By Roger F. Noriega – Tribune News Service
Haiti is at a crossroads, and this is no time for the United States or the international community to stop caring where that country is headed.
More to the point, rather than merely treating the impoverished nation’s symptoms, those who genuinely care about Haitians should challenge them to build stronger political institutions that will sustain stability and root out corruption to incentivize investment and create decent jobs.
The country is in the midst of a series of parliamentary and presidential elections to re-establish a functioning legislative body that will govern alongside a new president.
However, Haiti’s politics is more atomized and incoherent than ever. Although there are only a handful of what might be regarded as functioning political parties, nearly one hundred registered political groups fielded more than 1,850 candidates for just 130 seats in the first round of parliamentary elections in August.
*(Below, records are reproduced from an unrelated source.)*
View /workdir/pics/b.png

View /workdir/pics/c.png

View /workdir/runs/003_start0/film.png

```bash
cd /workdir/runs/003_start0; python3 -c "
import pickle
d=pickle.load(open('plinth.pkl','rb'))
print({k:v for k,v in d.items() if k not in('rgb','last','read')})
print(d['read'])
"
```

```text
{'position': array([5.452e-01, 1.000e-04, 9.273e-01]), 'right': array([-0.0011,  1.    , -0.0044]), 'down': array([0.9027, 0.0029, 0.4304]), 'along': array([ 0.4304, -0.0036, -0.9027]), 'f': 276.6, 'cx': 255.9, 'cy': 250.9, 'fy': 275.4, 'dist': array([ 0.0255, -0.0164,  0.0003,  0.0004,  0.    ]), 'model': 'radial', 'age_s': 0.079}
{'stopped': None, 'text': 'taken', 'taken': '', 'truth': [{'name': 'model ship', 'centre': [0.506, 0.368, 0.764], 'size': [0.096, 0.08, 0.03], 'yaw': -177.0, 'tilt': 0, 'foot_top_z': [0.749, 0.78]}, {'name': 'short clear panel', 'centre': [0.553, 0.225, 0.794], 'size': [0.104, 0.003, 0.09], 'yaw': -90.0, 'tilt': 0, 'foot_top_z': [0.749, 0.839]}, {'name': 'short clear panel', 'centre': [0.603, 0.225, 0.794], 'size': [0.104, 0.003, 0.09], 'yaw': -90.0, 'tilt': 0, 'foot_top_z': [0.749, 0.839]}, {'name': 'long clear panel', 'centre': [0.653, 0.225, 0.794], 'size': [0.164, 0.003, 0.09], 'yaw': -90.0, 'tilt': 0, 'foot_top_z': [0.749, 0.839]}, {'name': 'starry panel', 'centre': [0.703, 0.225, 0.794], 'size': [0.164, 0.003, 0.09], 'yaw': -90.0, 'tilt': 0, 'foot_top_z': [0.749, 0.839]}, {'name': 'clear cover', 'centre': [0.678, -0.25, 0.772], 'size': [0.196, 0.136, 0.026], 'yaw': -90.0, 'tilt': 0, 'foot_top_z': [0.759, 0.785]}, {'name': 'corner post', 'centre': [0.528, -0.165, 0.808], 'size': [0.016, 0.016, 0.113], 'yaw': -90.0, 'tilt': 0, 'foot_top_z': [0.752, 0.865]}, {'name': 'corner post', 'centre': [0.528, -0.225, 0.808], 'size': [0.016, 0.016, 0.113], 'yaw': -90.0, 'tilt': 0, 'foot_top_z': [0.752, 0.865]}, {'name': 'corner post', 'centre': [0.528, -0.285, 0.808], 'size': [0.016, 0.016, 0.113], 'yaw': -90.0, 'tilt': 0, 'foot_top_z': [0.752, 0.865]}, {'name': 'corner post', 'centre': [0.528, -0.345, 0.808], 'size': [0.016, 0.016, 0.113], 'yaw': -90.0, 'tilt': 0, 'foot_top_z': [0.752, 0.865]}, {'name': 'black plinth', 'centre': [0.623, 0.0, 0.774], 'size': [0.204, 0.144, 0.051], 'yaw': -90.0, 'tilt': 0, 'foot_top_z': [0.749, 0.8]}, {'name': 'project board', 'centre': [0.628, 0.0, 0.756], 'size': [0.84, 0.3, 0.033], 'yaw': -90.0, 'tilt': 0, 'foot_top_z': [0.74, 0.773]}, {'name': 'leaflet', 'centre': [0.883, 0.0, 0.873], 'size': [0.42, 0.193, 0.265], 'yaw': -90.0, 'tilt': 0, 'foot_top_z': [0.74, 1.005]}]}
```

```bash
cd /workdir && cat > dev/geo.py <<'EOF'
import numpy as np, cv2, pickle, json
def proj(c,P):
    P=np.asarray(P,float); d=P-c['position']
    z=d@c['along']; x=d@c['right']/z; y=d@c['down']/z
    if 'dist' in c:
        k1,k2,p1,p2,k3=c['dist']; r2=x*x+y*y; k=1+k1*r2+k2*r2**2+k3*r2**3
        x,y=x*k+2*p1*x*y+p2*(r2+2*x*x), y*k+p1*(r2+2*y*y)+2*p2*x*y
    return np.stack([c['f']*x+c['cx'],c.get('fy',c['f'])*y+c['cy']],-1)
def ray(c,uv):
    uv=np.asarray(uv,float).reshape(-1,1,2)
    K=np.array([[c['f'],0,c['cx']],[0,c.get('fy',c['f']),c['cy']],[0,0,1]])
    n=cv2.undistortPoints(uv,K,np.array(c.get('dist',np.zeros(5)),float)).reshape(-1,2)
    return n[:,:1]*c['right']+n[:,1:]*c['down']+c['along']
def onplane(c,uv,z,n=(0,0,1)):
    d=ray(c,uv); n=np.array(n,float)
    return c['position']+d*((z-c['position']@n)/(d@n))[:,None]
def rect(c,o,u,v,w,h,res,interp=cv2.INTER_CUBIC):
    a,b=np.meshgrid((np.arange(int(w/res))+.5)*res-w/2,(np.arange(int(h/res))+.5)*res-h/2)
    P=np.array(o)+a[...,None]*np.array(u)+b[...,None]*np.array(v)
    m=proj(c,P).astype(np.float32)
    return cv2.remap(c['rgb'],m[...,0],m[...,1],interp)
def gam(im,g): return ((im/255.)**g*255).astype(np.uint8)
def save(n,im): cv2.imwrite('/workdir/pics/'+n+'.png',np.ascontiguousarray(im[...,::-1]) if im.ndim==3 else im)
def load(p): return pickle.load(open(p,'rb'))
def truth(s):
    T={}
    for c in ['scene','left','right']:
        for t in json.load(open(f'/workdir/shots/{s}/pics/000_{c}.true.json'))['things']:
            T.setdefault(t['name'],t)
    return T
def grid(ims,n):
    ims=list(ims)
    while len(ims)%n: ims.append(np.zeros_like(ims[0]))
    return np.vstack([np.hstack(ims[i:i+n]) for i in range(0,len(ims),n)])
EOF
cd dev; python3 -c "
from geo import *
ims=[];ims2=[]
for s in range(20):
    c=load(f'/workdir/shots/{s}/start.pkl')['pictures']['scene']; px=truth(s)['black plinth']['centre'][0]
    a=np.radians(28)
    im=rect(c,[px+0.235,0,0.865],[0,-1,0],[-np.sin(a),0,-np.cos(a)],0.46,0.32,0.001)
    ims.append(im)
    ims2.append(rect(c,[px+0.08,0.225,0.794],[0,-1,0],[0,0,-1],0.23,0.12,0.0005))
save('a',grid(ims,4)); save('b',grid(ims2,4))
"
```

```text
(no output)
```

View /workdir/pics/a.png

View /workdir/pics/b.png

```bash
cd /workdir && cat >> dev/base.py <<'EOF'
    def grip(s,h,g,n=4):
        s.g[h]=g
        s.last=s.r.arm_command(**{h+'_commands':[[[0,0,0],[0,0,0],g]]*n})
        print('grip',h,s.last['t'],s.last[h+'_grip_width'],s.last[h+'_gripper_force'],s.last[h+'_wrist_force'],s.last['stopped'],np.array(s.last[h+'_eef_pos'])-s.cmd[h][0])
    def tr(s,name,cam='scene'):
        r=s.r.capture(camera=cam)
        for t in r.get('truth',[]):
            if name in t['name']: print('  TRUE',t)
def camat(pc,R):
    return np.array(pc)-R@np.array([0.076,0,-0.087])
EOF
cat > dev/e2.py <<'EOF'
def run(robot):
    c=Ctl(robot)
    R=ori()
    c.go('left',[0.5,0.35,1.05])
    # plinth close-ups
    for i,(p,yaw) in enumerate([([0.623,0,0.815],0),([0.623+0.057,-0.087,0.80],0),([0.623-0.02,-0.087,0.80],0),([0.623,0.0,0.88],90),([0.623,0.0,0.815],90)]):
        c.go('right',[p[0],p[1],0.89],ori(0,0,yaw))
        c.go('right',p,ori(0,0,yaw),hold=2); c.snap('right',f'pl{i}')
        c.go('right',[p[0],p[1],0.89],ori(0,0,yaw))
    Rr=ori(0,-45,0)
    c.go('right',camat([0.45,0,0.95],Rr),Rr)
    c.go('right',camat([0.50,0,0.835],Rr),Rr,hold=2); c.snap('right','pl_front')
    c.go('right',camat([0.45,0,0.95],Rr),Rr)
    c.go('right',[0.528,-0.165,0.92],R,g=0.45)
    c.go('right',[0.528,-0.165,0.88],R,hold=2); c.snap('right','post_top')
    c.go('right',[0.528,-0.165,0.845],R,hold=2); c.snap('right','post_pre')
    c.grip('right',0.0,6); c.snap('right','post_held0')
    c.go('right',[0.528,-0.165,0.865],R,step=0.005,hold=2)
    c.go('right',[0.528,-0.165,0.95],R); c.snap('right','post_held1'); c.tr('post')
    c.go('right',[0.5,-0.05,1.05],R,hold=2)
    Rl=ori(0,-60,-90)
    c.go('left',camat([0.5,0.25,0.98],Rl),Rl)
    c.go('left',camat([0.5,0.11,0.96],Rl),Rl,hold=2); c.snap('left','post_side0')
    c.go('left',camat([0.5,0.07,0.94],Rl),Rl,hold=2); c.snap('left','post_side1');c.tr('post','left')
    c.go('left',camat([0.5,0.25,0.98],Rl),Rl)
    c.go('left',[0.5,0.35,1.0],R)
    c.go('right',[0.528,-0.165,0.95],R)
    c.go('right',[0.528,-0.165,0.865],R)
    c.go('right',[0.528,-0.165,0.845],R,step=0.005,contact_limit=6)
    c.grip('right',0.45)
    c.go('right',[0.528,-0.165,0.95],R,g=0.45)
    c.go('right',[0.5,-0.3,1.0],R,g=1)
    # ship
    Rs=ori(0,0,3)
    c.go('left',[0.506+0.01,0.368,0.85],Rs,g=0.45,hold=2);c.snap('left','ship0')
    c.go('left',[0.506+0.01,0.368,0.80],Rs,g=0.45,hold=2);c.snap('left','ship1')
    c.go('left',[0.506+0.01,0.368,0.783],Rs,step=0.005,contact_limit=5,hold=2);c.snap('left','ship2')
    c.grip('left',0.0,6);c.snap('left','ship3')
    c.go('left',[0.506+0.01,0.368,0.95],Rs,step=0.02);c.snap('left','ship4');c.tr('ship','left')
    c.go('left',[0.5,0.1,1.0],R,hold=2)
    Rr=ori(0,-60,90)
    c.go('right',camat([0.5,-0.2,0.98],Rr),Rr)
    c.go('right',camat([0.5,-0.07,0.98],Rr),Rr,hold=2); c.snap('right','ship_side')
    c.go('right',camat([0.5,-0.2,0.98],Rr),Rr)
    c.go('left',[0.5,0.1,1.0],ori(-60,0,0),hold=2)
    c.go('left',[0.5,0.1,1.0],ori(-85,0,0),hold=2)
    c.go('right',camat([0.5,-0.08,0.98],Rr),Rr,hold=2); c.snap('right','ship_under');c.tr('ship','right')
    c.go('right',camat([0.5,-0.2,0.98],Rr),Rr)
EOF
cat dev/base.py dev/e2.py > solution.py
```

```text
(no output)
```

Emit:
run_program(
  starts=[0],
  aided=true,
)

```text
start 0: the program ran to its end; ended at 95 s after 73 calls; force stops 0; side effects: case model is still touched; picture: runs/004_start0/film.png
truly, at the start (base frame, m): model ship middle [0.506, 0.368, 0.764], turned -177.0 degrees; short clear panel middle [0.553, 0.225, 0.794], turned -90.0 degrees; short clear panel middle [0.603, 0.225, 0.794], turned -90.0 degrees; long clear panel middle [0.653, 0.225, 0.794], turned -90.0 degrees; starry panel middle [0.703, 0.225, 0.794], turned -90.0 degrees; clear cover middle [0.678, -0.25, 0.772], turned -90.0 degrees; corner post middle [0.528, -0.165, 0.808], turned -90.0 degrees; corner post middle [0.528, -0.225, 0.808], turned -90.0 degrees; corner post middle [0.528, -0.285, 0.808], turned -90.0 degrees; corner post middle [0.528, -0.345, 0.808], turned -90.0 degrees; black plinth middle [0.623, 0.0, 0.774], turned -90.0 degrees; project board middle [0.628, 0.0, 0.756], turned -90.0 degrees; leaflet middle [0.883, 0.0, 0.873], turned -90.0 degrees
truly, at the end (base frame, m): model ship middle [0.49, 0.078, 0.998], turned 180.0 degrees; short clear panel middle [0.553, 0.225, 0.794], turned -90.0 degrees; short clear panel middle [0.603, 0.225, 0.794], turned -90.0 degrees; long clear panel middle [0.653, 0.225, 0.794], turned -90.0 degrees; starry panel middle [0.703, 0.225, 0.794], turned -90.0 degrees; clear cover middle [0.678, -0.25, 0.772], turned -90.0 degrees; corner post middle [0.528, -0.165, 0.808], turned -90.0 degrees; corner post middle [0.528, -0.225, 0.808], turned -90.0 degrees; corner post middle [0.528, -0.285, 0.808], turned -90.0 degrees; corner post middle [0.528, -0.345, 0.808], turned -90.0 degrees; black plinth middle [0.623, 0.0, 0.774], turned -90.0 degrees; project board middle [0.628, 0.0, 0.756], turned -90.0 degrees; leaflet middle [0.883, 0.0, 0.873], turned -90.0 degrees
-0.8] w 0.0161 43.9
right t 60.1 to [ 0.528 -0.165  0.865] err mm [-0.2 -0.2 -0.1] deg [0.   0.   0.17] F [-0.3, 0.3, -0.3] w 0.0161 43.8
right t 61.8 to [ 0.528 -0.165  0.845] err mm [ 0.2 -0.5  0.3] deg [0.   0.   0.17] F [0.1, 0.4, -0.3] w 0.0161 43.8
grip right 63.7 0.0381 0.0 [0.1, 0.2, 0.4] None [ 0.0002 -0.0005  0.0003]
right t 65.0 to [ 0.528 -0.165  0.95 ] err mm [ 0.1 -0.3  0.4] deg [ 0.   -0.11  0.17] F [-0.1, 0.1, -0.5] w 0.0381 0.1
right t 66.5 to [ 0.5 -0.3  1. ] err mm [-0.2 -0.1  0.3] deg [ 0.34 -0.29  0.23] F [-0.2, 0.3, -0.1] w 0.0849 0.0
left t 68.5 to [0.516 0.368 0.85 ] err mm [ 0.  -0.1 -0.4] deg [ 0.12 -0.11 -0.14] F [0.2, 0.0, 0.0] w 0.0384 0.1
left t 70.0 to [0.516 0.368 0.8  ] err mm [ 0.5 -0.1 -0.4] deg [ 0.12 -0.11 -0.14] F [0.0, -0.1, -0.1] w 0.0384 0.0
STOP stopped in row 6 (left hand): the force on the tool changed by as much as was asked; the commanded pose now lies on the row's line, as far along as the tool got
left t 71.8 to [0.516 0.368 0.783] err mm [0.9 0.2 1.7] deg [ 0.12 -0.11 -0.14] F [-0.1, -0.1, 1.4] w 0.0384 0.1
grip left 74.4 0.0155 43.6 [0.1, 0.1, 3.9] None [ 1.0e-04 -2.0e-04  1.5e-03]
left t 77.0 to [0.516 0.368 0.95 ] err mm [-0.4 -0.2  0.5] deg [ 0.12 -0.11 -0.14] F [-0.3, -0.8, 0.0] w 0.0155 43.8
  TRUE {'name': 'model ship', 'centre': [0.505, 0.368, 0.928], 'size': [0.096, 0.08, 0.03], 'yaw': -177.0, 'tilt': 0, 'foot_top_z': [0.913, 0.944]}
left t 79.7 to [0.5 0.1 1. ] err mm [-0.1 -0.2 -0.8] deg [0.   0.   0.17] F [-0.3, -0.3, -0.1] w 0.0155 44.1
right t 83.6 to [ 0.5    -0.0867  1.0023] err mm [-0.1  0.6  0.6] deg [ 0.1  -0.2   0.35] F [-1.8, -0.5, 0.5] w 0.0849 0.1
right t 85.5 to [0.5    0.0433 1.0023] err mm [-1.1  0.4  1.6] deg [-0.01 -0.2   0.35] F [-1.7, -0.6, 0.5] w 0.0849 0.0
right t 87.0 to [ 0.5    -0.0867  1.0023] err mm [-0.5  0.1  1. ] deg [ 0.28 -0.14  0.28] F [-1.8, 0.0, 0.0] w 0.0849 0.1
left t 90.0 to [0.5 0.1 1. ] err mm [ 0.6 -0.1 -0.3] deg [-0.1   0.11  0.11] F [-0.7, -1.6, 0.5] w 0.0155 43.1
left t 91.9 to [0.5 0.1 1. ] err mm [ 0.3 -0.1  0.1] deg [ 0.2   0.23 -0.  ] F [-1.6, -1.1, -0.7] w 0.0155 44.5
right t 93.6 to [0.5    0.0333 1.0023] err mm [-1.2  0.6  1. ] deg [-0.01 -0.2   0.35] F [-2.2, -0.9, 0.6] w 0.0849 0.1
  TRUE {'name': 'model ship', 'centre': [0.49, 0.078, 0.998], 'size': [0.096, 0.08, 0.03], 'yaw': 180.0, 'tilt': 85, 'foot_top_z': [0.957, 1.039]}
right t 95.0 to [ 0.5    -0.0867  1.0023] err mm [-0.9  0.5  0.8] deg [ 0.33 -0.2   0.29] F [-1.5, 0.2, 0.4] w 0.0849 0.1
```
No fewer than 54 candidates appeared on the ballot for president on October 25; and nearly two weeks will pass before Haitians know the two top finishers, who will face each other in a December 27 runoff.
President Michel Martelly was elected in 2011 and is set to leave office next February. For most of his term, he met expectations by running an accountable and results-oriented government.
Particularly under Prime Minister Laurent Lamothe, the government adopted a coherent strategy for attracting job-generating foreign investment by tamping down lawlessness and official corruption.
Whether Martelly and his entourage are willing to leave behind power and privilege will determine his legacy. However, reverting to Haiti’s personalized political culture, Martelly is backing a political newcomer, banana entrepreneur Jovenel Moise, to succeed him.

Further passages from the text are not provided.